La visión holística de que habla Manuel se fundamenta en la vida campesina como cultura total, nunca totalitaria. Que la tierra y el hombre se fundan en un todo, que la semilla no sea sólo alimento y posterior cosecha sino la misma palma que germina; que las mismas manos, rotas por el trabajo y la desmemoria de la Historia (la que es pensada por la única clase dominante), sean el soporte de la materialidad viva, en constante movimiento y cambio; y que sean río y camino de viajeros para el soporte de una nueva cultura, para el porvenir socialista, por lo crear.
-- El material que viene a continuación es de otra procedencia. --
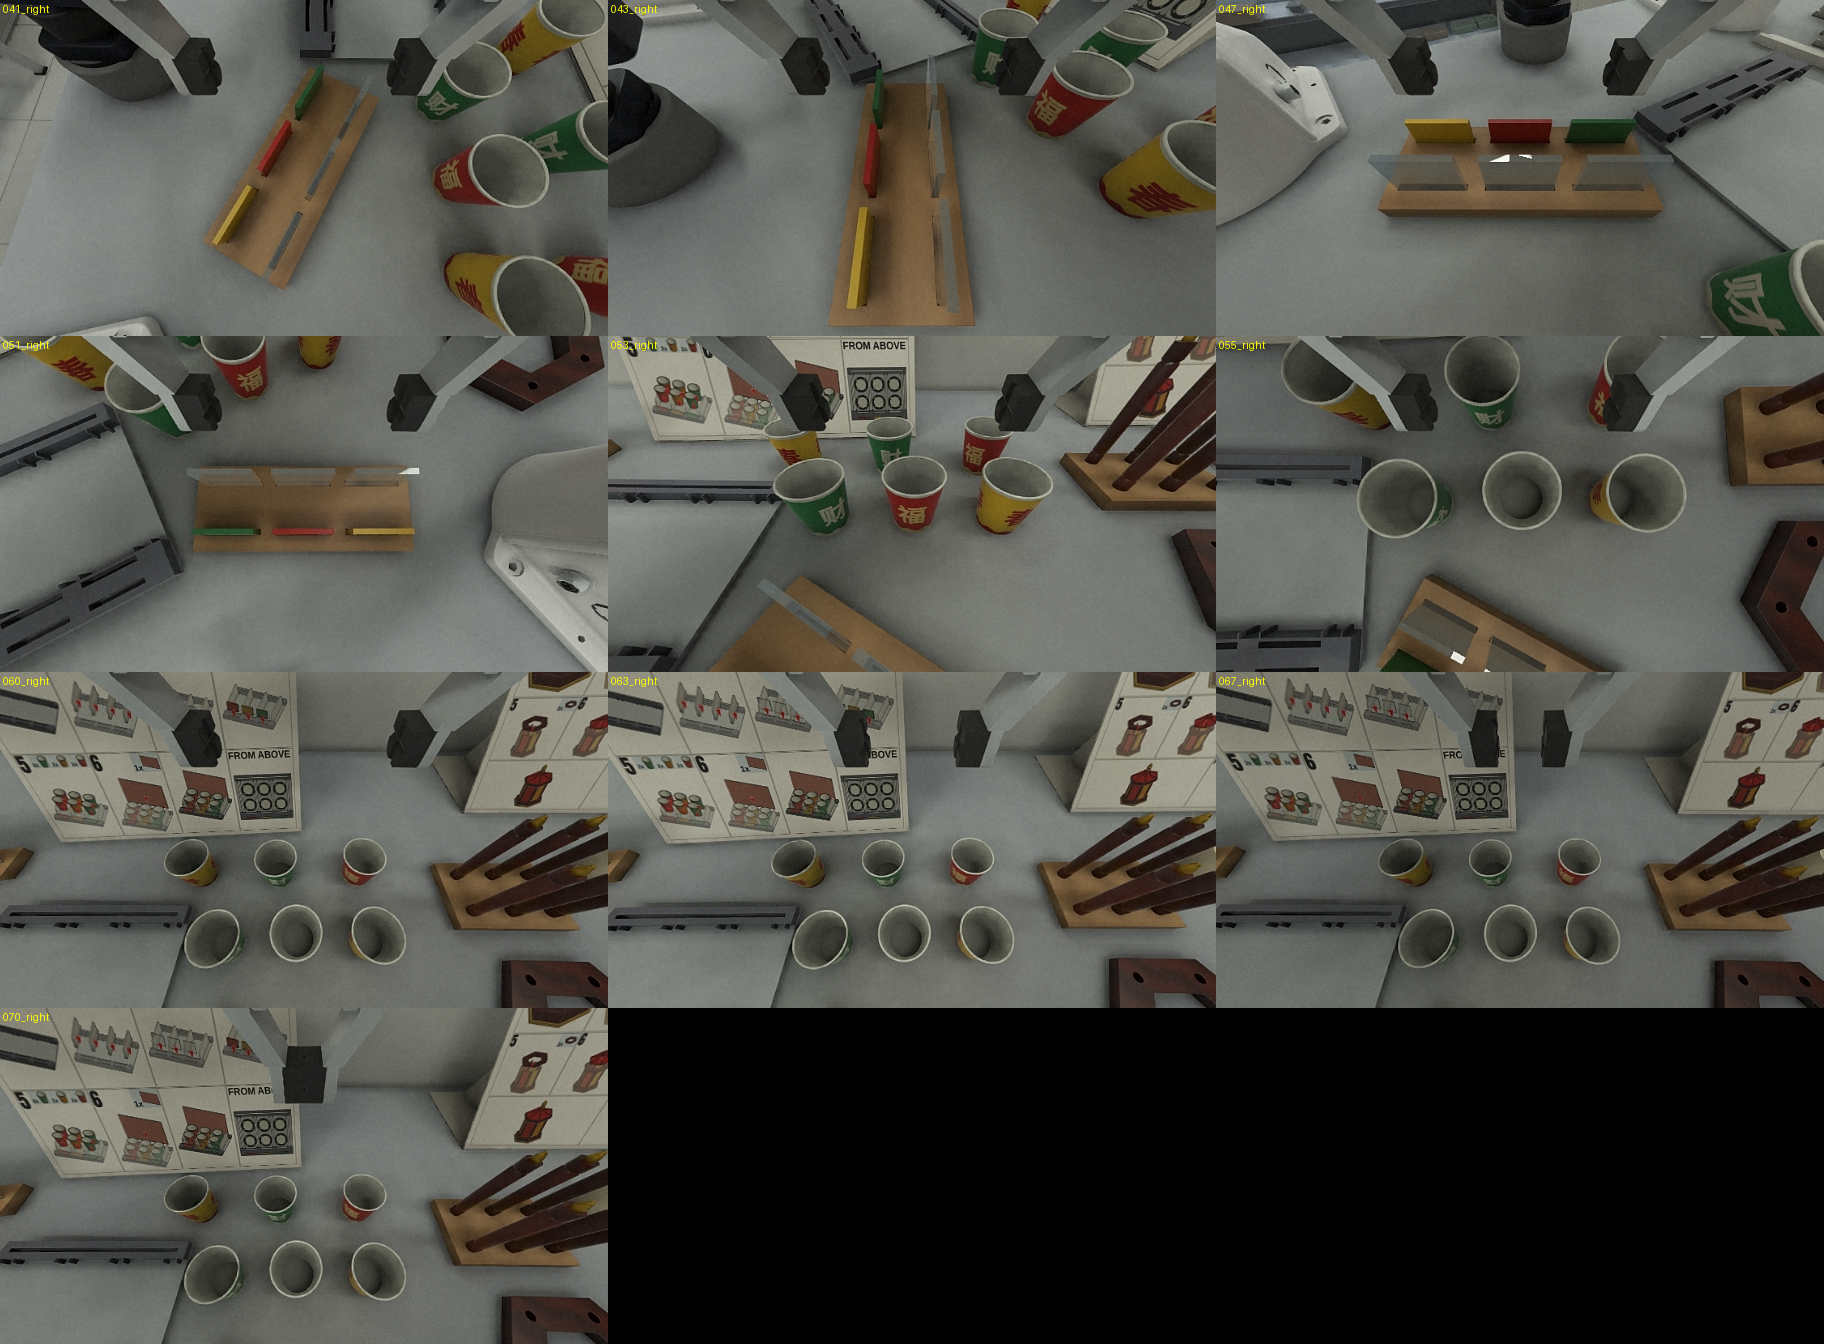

Fuera de palabrería poetizada, señala a Matías y su menorcito en plena faena con las yuntas y los bueyes:
-Miren, esa es una relación bonita que dentro de la cultura capitalista se ha perdido. El niño aprendiendo junto a su padre la relación del trabajo. Esa es una relación social que se pierde en el marasmo del individualismo imperante. Ese muchacho, cuando crezca, retomará la misma yunta y arreará la tierra como su padre le enseñó sin decirle palabra alguna, porque entendería que la vida se sustenta es en la tierra misma.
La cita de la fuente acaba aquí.